Позавчера мы на автобусе съездили в Ипсвич и привезли «Фиат». Теперь он цвета томатного кетчупа, и Сандор даже не сразу поверил своим глазам, когда впервые увидел его. Он сказал, что ожидал чего-то поспокойнее. Одно важно: никто из тех, кто видел темноволосого молодого человека с бородой за рулем серого «Фиата», не свяжет его со светловолосым, чисто выбритым парнем в машине цвета рябины.
Последние две недели были потрачены на выяснение всего что можно о Джаредз и о людях, которые там живут. Сандор в пабе познакомился с одним человеком, чья жена дважды в неделю ходит туда убираться. Прежде чем заговорить с ним, он услышал, как тот рассказывает своему другу, что у Апсоландов работает иностранная пара, но женщина одна не справляется с таким большим домом. Его жена, ее зовут Дорин, боится немецких овчарок. Я тоже. Я не люблю собак.
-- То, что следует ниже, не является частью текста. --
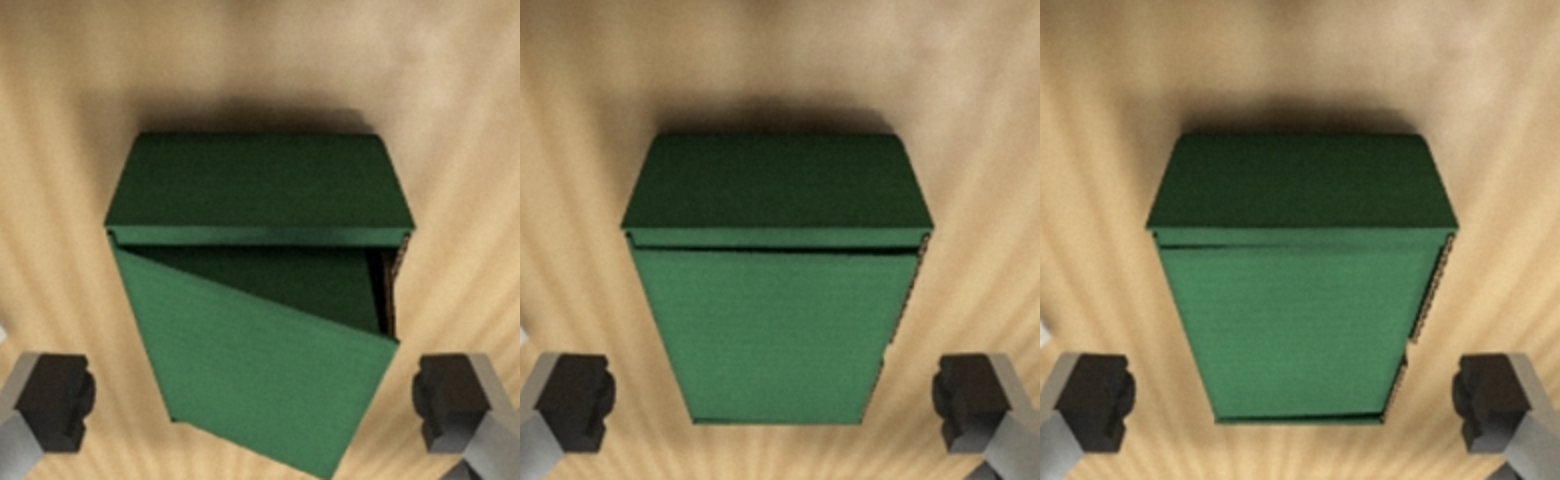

Сандор сделал вид, будто ищет дом в аренду. Он сказал, будто слышал, что в Джаредз есть свободный коттедж. Муж Дорин, Стэн, вскоре ввел его в курс дела. В том коттедже живет шофер (он использовал именно это слово) Апсоландов со своей дочкой, которая учится в деревенской школе вместе с дочкой Стэна и Дорин. Жены у него нет, она то ли умерла, то ли сбежала, в общем, что-то в этом роде. Стэн сетовал на то, что Дорин от дома до Джаредз приходится целую милю ехать на своем мопеде, а в плохую погоду это ужасно. Сандор был вынужден купить ему и его приятелю выпивку, и, естественно, расплатиться материной «Американ экспресс» он не мог.